Ce n’est pourtant pas sur ce thème que porteront les célébrations genevoises de 2009 autour de la figure problématique et peu amène de Jean Calvin. Les manifestations de la mémoire dans l’espace public sont ainsi faites qu’elles dépendent des conditions politiques et des sensibilités dominantes du moment. Celles de Genève sont ainsi significatives. On peut certes espérer que des manifestations scientifiques les nourriront aussi de connaissances nouvelles et d’analyses critiques. Toutefois, dans une cité qui accueille des organisations internationales vouées à la défense des droits humains, il y aurait peut-être mieux à faire !
Charles Heimberg *
Engagé au cœur de la Réforme, Sébastien Castellion est un exemple d’intellectuel courageux. Disciple de Calvin à Strasbourg puis régent du Collège de Rive fondé par Calvin à Genève, il n’hésite pas à s’opposer à lui. Il n’admet pas les compromissions et les hypocrisies de la théocratie genevoise et s’exile à Bâle où il survivra dans la misère. Mais c’est l’exécution de Miguel Servet sur un bûcher dressé par les Genevois calvinistes qui le poussera à écrire le Traité des Hérétiques.

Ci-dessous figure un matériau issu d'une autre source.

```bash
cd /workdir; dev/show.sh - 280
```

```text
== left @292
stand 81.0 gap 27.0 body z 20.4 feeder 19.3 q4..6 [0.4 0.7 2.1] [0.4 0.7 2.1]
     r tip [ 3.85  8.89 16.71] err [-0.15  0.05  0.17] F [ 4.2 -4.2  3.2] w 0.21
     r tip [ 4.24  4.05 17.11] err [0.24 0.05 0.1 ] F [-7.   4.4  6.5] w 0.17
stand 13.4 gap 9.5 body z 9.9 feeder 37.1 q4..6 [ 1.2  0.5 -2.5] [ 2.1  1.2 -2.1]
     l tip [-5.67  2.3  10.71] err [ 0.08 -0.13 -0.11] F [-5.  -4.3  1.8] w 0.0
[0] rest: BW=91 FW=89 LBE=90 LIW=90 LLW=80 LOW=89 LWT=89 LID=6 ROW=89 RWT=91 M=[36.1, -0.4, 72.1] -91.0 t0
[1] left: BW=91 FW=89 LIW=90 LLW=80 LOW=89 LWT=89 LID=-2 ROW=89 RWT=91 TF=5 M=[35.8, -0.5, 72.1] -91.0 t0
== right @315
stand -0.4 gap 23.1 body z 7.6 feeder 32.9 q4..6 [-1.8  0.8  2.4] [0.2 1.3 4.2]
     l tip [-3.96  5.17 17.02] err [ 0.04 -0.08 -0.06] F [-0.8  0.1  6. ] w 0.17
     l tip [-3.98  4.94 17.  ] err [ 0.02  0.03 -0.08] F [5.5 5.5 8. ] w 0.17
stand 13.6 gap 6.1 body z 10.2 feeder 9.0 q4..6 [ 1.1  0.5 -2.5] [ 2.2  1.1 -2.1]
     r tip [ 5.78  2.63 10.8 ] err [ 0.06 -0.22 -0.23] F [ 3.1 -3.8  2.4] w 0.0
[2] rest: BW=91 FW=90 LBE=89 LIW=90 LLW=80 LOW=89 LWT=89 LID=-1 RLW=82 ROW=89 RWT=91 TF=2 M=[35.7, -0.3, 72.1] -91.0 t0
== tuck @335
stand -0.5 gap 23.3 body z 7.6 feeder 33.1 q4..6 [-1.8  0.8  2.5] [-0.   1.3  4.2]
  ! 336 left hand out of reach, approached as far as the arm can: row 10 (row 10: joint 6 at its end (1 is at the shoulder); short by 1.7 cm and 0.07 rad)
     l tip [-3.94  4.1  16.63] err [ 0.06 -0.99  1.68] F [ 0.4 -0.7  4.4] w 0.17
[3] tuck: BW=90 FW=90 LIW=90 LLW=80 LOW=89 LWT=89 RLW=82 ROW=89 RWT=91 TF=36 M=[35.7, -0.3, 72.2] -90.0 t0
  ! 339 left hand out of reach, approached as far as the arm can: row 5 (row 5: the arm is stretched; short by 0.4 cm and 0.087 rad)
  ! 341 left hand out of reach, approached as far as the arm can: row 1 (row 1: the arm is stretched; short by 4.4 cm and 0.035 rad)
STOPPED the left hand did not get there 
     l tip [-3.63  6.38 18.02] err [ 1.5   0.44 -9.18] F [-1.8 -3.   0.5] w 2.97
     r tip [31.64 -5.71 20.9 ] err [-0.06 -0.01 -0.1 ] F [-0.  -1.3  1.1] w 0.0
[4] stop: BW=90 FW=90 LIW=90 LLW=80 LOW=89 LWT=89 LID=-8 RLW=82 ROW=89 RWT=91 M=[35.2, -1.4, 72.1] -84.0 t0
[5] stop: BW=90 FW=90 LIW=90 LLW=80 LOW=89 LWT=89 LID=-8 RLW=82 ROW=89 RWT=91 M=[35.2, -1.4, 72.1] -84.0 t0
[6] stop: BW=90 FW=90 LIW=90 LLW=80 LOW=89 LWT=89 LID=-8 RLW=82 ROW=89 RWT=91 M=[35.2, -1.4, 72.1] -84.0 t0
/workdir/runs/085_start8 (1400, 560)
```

Avec un style acéré, une grande connaissance des Ecritures et des écrits de son temps, une pointe d’ironie et une bonne dose de courage, Castellion attaque le droit jusqu’alors accepté, des puissants à imposer, par le fer et le feu, leurs opinions à leurs sujets. Cet ouvrage consommera sa rupture avec Calvin qui se lancera dans d’hypocrites explications pour se justifier du supplice de Servet auquel il prétend d’ailleurs n’avoir rien à voir. Sans peur et sans provocation, Castellion répondra alors à la justification de Calvin en la démontant point par point.
Ouvrage précurseur, le Traité des Hérétiques jette les bases philosophiques de la tolérance religieuse, et annonce la philosophie des Lumières.